Although his parents went from pillar to post to try and solve his reading problem, nothing seemed to help. As he grew older, a sense of inferiority took hold and he had to receive treatment for depression. “I didn’t know what to do, which way to turn. Nothing we did seemed to help his problem,” says his mother Nellie Louw. It was therefore with great scepticism that the Louw parents embarked on the Audiblox programme in March 1990.
Before Werner started with Audiblox — at the time he was in Grade 10 — his reading efficiency was assessed at the Technikon Pretoria by means of an ophthalmograph or eye-camera. It was found to be equal to that of a Grade 2 child. This meant that his reading ability was about ten years behind his chronological age. His eyes fixated 164 times and regressed 36 times with every one hundred words of reading. His reading speed was only 107 words per minute.

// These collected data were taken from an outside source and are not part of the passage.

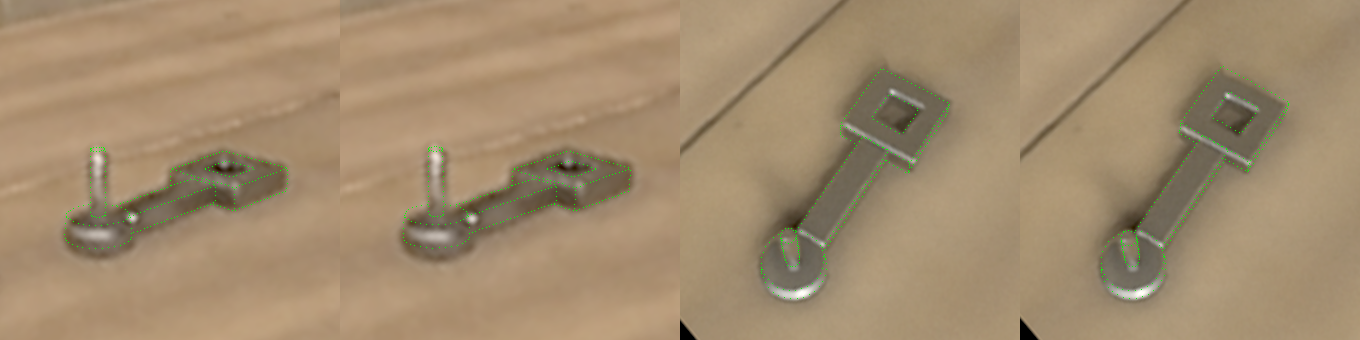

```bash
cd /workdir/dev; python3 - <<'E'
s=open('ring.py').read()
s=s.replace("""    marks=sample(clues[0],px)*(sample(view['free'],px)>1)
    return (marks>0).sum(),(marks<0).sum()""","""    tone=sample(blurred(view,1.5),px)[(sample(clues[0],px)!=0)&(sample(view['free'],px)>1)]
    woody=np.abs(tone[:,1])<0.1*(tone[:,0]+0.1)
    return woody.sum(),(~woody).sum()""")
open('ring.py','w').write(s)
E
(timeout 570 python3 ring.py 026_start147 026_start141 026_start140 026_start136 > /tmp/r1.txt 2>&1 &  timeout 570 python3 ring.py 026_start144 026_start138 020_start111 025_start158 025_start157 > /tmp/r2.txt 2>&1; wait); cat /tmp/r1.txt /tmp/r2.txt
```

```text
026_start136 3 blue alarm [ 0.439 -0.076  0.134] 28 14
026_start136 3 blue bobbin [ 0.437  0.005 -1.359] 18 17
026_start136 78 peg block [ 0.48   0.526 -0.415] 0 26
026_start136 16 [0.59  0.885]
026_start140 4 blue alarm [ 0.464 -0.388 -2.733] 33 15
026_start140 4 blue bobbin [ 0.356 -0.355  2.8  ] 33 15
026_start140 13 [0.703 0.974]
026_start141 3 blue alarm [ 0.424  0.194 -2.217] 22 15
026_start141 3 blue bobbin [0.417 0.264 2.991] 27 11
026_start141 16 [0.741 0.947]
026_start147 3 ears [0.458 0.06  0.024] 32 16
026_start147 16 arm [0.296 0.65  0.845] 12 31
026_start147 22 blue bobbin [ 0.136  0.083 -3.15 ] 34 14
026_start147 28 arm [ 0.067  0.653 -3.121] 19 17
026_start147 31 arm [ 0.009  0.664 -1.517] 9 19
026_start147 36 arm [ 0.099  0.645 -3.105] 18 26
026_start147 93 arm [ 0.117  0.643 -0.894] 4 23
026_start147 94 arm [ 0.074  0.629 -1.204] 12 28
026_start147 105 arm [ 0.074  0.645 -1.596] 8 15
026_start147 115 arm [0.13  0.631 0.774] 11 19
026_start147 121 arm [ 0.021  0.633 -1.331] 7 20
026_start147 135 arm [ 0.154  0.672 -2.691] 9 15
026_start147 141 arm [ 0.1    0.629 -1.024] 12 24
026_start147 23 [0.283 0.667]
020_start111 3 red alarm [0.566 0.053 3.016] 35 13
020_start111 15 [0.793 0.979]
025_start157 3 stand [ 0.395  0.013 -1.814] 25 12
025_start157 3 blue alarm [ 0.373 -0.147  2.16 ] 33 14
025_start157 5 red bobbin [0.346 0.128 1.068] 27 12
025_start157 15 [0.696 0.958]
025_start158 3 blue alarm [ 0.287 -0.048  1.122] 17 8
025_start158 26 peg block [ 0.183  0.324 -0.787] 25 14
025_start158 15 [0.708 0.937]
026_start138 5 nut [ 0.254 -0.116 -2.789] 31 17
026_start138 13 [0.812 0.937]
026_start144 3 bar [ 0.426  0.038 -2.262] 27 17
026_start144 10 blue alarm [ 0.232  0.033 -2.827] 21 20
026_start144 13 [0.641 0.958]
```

Five months later, after working faithfully according to a customised Audiblox programme for two half-hour sessions per day, five days per week, Werner’s reading efficiency was re-tested. It then equaled a Grade 9 level. The number of fixations had dropped to 87 and regressions to three. His reading speed was now 163 words per minute.
Six months after this second reading test, Werner’s reading efficiency was tested once again and found to be equal to a second-year college level. His eyes now fixated only 73 times in one hundred words. The number of regressions, already low, remained the same. He could now read 230 words per minute. This means that, in less than one year, Werner’s reading efficiency level improved by twelve years.
There is no doubt that Audiblox was the turning point in Werner’s life. After school he studied architecture on a full-time basis.
Werner’s life could not have been better. Besides being very successful in his career he is happily married. His son recently turned one.